You Hate Golf. Can You Ever Succeed?
Thus reads the title of a
New York Times "Executive Life Column" this morning. (Page filler, anyone?)
One-third of chief financial officers surveyed in a study by RHI Management Resources, a staffing firm in Menlo Park, Calif., said golf was at least somewhat important to enhancing a career, compared with 45 percent who said golf was "not at all important." Another RHI study of chief financial officers showed that, outside the office, the second most common place to close a deal was the golf course, with one in 10 respondents saying they had done so. (No. 1 was over a meal.)
The article, in typical NY Times column fashion, never really reaches a conclusion, but there are a few obligatory "golf is not that important" quotes at the end - primarily by women. I'm linking to this silly article because I think it (unconsciously, of course) raises an interesting question about gender inequalities in the workplace.
I've never felt that my professional advancement was prevented by a "glass ceiling," despite working in a locker room environment where people tend to punctuate sentences with "fuck you" and do occasionally take "professional relationships" out to strip bars. The reason I've been able to thrive in this environment is that I can blend in culturally. I don't get offended easily and men don't feel like they have to watch what they say around me. They tell a dirty joke; I respond with a dirtier one - that sort of thing.
Anyone that says the glass ceiling doesn't exist has never spent any time in the workplace as a woman. It's not, however, systematically and centrally orchestrated oppression. It infuriates me when I hear women point to all-male boards of directors and insinuate that someone somewhere made an actual decision that women were going to get paid less to do the same jobs. That analysis is very convenient because it creates a tangible villain and a starting point for a problem that seems overwhelming. It's a massive oversimplification, however, and it exacerbates the real "glass ceiling" - the exclusion from conversations, events, and the informal aspects of relationship building that happens because men assume women would be uncomfortable, or because women make them uncomfortable.

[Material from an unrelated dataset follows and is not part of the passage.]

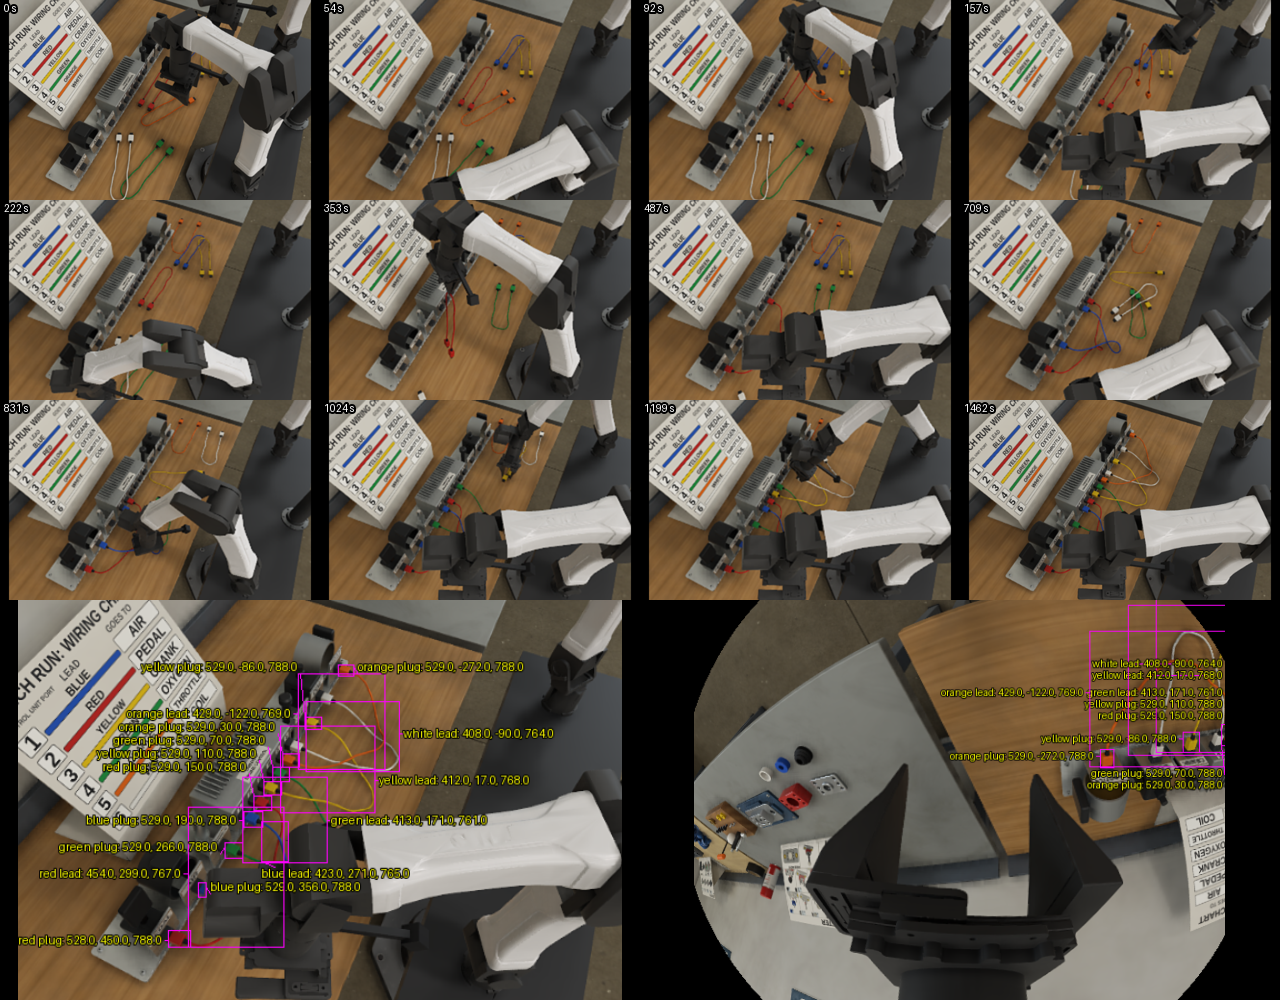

It's the invitation you don't get to play golf because someone benignly assumes that, being a women, you don't know how or you wouldn't enjoy it.
Razib adds the race angle (of course): A similar problem might be happening with Asian-American immigrants. My father and his friends sometimes complain that they can't advance beyond technical positions in their firms or get a position as head of the department in their universities. And yet, I know that they do (my father does) have a problem socializing with their American colleagues. They simply don't have the same sense of humor and they don't share the same values (while Americans are competitive in a friendly manner, it seems my father and many of his friends are deferential and excessively concerned as to the position of a supervisor to every raise objections).